Hooker dealt with the desertion problem by instituting "constant and severe" programs of drill to keep the men occupied and trained, while their officers were schooled at night to improve their skills, and by granting regular furloughs. Congress also helped by finally appropriating the money to give the men the back pay they had been owed for months. Security measures, such as tighter patrols and a pass system, were implemented to catch runaways, and it also became possible to execute deserters without having the President review the sentence in every case. Incoming packages were checked to ensure they did not contain civilian clothing.
Hooker also made changes and improvements in the military organization of the Army of the Potomac, disbanding Burnside's grand division scheme and dividing the army into its seven corps, with the corps commanders reporting directly to him. Following up Burnside's attempts to build a more effective cavalry organization, Hooker set up an independent cavalry corps under Major General George Stoneman, in hopes that Union cavalry would then be able to engage in the long-range raids that had been such a boost to the Confederate cause.

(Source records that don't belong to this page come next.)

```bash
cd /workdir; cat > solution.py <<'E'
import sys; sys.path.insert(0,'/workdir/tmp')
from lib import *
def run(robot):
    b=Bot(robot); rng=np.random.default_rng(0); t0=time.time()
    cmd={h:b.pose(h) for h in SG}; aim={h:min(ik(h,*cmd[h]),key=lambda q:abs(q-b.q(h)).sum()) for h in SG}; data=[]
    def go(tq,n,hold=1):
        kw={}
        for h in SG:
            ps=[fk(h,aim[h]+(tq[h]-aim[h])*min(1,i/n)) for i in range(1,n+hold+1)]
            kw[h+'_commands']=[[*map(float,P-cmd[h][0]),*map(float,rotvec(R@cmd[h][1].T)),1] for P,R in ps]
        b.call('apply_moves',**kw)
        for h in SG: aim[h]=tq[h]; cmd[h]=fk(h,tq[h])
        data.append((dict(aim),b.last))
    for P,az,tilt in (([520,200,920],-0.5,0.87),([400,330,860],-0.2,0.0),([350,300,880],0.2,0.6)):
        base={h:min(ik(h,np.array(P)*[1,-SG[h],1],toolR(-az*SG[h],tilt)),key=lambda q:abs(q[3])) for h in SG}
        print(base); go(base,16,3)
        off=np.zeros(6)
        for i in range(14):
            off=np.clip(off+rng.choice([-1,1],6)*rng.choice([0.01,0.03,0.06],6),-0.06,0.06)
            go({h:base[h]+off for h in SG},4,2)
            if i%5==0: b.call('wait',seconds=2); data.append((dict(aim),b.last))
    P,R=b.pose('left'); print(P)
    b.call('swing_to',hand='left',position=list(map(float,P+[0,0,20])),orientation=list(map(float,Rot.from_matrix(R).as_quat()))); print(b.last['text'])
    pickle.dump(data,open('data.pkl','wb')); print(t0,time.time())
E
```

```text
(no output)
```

Under Burnside, the military intelligence apparatus of the Army of the Potomac had all but fallen apart. Considering the misleading nature of the information provided by Allen Pinkerton and his men to McClellan, that wasn't entirely a bad thing, but it certainly wasn't a good thing either. As General Dan Butterfield put it: "We were almost as ignorant of the enemy in our immediate front as if they had been in China." Joe Hooker set up a Bureau of Military Intelligence to obtain intelligence and provide reports, basing them on interrogations of deserters and prisoners, cavalry patrols, balloon observations, and a new corps of scouts.
With such prompt and effective reforms, the appreciation of the rank and file for Joe Hooker grew by leaps and bounds. There were still nagging doubts about Hooker among the officer corps, particularly among those of "proper" backgrounds, one of whom called headquarters under Hooker a "combination barroom and brothel". This judgement may have been exaggerated by the prudery common in those times. In fact, a friend of Hooker's said that despite the general's reputation as a hard drinker, he stopped drinking when he was put in the top command. It is still said that use of the term "hooker" for prostitutes is taken from those days.
The men he brought into his inner circle didn't win him any friends among the proper, either. His friend Brigadier General Dan Butterfield was just as fond of the good life as Hooker, and the fact that Butterfield came out of the militia, having been a New York businessman before the war, did not recommend him to regular-army officers -- though Butterfield would make his mark on military history by composing the lights-out bugle call later known as "Taps".
Butterfield was colorless in comparison to Hooker's associate Major General Dan Sickles, a Congressman-turned-general with political origins out of New York City's corrupt Tammany Hall organization. Sickles had his eye on the presidency before the war, but his political career had taken a nosedive when he found out that a friend of his, Philip Barton Key, son of Francis Scott Key, composer of the national anthem, had been having an affair with his wife. Sickles shot and killed Key on the streets of Washington.
His trial was a public spectacle. Edwin Stanton had been one of the attorneys for the defense, and Sickles was acquitted on a plea of temporary insanity, one of the first times that defense was used, though in those days it was unlikely in any case that Sickles would have been convicted of murder in killing a man who had been sleeping with his wife. Killing Key in itself did not lead to Sickles' political problems. What discredited him was that he forgave his wife and took her back. To proper citizens, this was an appalling act of weakness, amounting to approval of her misdeeds, and he was ostracized. When war came along, he saw in it an opportunity to retrieve his fortunes in military glory, and went back to New York to raise militia regiments. Sickles had the look of a melodrama villain and cared little what anyone thought of what he did. Joe Hooker could not have deliberately chosen a friend more calculated to inspire distrust by association.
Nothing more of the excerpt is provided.